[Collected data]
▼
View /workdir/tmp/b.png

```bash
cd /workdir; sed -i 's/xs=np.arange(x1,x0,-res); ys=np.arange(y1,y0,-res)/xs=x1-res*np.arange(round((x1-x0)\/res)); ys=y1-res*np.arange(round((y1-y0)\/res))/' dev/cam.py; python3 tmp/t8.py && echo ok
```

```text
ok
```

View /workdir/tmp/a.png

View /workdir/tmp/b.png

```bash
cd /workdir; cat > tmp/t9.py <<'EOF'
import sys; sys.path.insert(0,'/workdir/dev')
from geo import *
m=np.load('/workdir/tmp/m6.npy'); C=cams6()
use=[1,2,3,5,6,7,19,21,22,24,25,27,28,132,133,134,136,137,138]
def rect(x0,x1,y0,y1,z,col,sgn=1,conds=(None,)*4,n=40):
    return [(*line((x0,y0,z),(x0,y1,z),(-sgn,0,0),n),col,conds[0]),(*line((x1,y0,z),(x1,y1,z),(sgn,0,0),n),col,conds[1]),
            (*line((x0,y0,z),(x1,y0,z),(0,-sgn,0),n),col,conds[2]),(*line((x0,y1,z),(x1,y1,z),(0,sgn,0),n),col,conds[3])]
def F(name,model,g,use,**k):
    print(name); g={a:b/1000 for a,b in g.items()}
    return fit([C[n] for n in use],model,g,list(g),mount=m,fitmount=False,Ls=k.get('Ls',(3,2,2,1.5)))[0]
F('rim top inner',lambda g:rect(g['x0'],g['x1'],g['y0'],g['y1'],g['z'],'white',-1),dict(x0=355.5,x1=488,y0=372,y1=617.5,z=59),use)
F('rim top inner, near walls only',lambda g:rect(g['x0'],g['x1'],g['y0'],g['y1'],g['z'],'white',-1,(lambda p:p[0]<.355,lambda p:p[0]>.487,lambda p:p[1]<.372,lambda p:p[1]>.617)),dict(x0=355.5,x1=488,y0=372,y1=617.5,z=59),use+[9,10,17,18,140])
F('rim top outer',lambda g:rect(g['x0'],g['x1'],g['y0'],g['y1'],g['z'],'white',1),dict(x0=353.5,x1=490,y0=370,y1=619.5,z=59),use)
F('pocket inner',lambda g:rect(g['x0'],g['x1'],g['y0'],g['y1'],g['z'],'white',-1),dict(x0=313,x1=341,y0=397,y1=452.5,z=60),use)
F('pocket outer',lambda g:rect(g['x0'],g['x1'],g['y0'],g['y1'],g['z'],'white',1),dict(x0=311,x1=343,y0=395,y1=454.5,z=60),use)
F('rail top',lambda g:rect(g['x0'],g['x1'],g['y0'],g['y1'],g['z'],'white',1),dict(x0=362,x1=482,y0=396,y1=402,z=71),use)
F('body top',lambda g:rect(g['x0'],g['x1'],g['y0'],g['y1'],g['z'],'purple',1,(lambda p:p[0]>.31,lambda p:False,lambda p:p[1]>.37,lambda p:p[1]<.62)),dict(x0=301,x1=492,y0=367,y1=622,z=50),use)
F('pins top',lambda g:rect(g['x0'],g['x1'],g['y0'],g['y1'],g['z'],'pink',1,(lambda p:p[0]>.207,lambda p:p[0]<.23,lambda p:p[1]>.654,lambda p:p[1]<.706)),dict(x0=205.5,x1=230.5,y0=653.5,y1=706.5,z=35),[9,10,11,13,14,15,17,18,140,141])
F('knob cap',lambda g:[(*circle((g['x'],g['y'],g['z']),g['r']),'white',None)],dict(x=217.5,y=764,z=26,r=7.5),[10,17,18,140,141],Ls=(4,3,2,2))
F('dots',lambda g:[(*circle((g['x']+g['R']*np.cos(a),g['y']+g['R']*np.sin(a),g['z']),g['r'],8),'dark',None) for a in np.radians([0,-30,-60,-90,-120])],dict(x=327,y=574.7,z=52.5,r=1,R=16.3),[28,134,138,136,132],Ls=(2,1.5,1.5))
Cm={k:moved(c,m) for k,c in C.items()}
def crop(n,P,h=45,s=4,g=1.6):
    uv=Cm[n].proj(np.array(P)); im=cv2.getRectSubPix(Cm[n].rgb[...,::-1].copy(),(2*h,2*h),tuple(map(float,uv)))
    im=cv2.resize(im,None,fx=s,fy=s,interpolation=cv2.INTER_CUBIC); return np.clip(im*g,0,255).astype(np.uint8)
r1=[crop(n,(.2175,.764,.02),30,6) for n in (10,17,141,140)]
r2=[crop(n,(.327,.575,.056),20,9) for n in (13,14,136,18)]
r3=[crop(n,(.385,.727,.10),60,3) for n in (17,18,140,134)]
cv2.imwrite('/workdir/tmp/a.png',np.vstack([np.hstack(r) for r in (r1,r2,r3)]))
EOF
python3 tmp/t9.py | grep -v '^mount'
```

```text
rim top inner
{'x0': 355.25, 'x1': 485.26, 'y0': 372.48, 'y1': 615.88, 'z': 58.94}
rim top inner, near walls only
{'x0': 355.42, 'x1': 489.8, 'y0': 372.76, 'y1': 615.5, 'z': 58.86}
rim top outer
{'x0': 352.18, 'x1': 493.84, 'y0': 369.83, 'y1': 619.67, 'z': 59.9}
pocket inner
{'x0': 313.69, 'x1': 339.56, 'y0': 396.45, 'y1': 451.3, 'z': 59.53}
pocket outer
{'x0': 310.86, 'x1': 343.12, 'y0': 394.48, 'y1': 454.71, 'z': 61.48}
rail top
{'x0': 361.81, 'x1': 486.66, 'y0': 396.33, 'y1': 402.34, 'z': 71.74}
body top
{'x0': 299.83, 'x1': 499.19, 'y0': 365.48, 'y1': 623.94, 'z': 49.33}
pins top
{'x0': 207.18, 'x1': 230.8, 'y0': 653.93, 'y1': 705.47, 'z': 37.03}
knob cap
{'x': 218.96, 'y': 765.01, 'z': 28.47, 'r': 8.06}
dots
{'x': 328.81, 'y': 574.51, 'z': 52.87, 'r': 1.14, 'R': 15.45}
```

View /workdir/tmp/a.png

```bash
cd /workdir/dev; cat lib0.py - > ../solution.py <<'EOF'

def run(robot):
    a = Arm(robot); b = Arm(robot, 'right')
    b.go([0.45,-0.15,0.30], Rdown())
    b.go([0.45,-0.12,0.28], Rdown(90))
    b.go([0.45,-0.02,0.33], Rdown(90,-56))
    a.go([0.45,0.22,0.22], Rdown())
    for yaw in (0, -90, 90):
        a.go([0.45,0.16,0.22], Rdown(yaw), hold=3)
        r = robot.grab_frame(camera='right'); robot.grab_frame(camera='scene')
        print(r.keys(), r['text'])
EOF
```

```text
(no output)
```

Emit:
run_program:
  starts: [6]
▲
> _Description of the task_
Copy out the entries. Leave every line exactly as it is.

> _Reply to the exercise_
View /workdir/tmp/b.png

```bash
cd /workdir; sed -i 's/xs=np.arange(x1,x0,-res); ys=np.arange(y1,y0,-res)/xs=x1-res*np.arange(round((x1-x0)\/res)); ys=y1-res*np.arange(round((y1-y0)\/res))/' dev/cam.py; python3 tmp/t8.py && echo ok
```

```text
ok
```

View /workdir/tmp/a.png

View /workdir/tmp/b.png

```bash
cd /workdir; cat > tmp/t9.py <<'EOF'
import sys; sys.path.insert(0,'/workdir/dev')
from geo import *
m=np.load('/workdir/tmp/m6.npy'); C=cams6()
use=[1,2,3,5,6,7,19,21,22,24,25,27,28,132,133,134,136,137,138]
def rect(x0,x1,y0,y1,z,col,sgn=1,conds=(None,)*4,n=40):
    return [(*line((x0,y0,z),(x0,y1,z),(-sgn,0,0),n),col,conds[0]),(*line((x1,y0,z),(x1,y1,z),(sgn,0,0),n),col,conds[1]),
            (*line((x0,y0,z),(x1,y0,z),(0,-sgn,0),n),col,conds[2]),(*line((x0,y1,z),(x1,y1,z),(0,sgn,0),n),col,conds[3])]
def F(name,model,g,use,**k):
    print(name); g={a:b/1000 for a,b in g.items()}
    return fit([C[n] for n in use],model,g,list(g),mount=m,fitmount=False,Ls=k.get('Ls',(3,2,2,1.5)))[0]
F('rim top inner',lambda g:rect(g['x0'],g['x1'],g['y0'],g['y1'],g['z'],'white',-1),dict(x0=355.5,x1=488,y0=372,y1=617.5,z=59),use)
F('rim top inner, near walls only',lambda g:rect(g['x0'],g['x1'],g['y0'],g['y1'],g['z'],'white',-1,(lambda p:p[0]<.355,lambda p:p[0]>.487,lambda p:p[1]<.372,lambda p:p[1]>.617)),dict(x0=355.5,x1=488,y0=372,y1=617.5,z=59),use+[9,10,17,18,140])
F('rim top outer',lambda g:rect(g['x0'],g['x1'],g['y0'],g['y1'],g['z'],'white',1),dict(x0=353.5,x1=490,y0=370,y1=619.5,z=59),use)
F('pocket inner',lambda g:rect(g['x0'],g['x1'],g['y0'],g['y1'],g['z'],'white',-1),dict(x0=313,x1=341,y0=397,y1=452.5,z=60),use)
F('pocket outer',lambda g:rect(g['x0'],g['x1'],g['y0'],g['y1'],g['z'],'white',1),dict(x0=311,x1=343,y0=395,y1=454.5,z=60),use)
F('rail top',lambda g:rect(g['x0'],g['x1'],g['y0'],g['y1'],g['z'],'white',1),dict(x0=362,x1=482,y0=396,y1=402,z=71),use)
F('body top',lambda g:rect(g['x0'],g['x1'],g['y0'],g['y1'],g['z'],'purple',1,(lambda p:p[0]>.31,lambda p:False,lambda p:p[1]>.37,lambda p:p[1]<.62)),dict(x0=301,x1=492,y0=367,y1=622,z=50),use)
F('pins top',lambda g:rect(g['x0'],g['x1'],g['y0'],g['y1'],g['z'],'pink',1,(lambda p:p[0]>.207,lambda p:p[0]<.23,lambda p:p[1]>.654,lambda p:p[1]<.706)),dict(x0=205.5,x1=230.5,y0=653.5,y1=706.5,z=35),[9,10,11,13,14,15,17,18,140,141])
F('knob cap',lambda g:[(*circle((g['x'],g['y'],g['z']),g['r']),'white',None)],dict(x=217.5,y=764,z=26,r=7.5),[10,17,18,140,141],Ls=(4,3,2,2))
F('dots',lambda g:[(*circle((g['x']+g['R']*np.cos(a),g['y']+g['R']*np.sin(a),g['z']),g['r'],8),'dark',None) for a in np.radians([0,-30,-60,-90,-120])],dict(x=327,y=574.7,z=52.5,r=1,R=16.3),[28,134,138,136,132],Ls=(2,1.5,1.5))
Cm={k:moved(c,m) for k,c in C.items()}
def crop(n,P,h=45,s=4,g=1.6):
    uv=Cm[n].proj(np.array(P)); im=cv2.getRectSubPix(Cm[n].rgb[...,::-1].copy(),(2*h,2*h),tuple(map(float,uv)))
    im=cv2.resize(im,None,fx=s,fy=s,interpolation=cv2.INTER_CUBIC); return np.clip(im*g,0,255).astype(np.uint8)
r1=[crop(n,(.2175,.764,.02),30,6) for n in (10,17,141,140)]
r2=[crop(n,(.327,.575,.056),20,9) for n in (13,14,136,18)]
r3=[crop(n,(.385,.727,.10),60,3) for n in (17,18,140,134)]
cv2.imwrite('/workdir/tmp/a.png',np.vstack([np.hstack(r) for r in (r1,r2,r3)]))
EOF
python3 tmp/t9.py | grep -v '^mount'
```

```text
rim top inner
{'x0': 355.25, 'x1': 485.26, 'y0': 372.48, 'y1': 615.88, 'z': 58.94}
rim top inner, near walls only
{'x0': 355.42, 'x1': 489.8, 'y0': 372.76, 'y1': 615.5, 'z': 58.86}
rim top outer
{'x0': 352.18, 'x1': 493.84, 'y0': 369.83, 'y1': 619.67, 'z': 59.9}
pocket inner
{'x0': 313.69, 'x1': 339.56, 'y0': 396.45, 'y1': 451.3, 'z': 59.53}
pocket outer
{'x0': 310.86, 'x1': 343.12, 'y0': 394.48, 'y1': 454.71, 'z': 61.48}
rail top
{'x0': 361.81, 'x1': 486.66, 'y0': 396.33, 'y1': 402.34, 'z': 71.74}
body top
{'x0': 299.83, 'x1': 499.19, 'y0': 365.48, 'y1': 623.94, 'z': 49.33}
pins top
{'x0': 207.18, 'x1': 230.8, 'y0': 653.93, 'y1': 705.47, 'z': 37.03}
knob cap
{'x': 218.96, 'y': 765.01, 'z': 28.47, 'r': 8.06}
dots
{'x': 328.81, 'y': 574.51, 'z': 52.87, 'r': 1.14, 'R': 15.45}
```

View /workdir/tmp/a.png

```bash
cd /workdir/dev; cat lib0.py - > ../solution.py <<'EOF'

def run(robot):
    a = Arm(robot); b = Arm(robot, 'right')
    b.go([0.45,-0.15,0.30], Rdown())
    b.go([0.45,-0.12,0.28], Rdown(90))
    b.go([0.45,-0.02,0.33], Rdown(90,-56))
    a.go([0.45,0.22,0.22], Rdown())
    for yaw in (0, -90, 90):
        a.go([0.45,0.16,0.22], Rdown(yaw), hold=3)
        r = robot.grab_frame(camera='right'); robot.grab_frame(camera='scene')
        print(r.keys(), r['text'])
EOF
```

```text
(no output)
```

Emit:
run_program:
  starts: [6]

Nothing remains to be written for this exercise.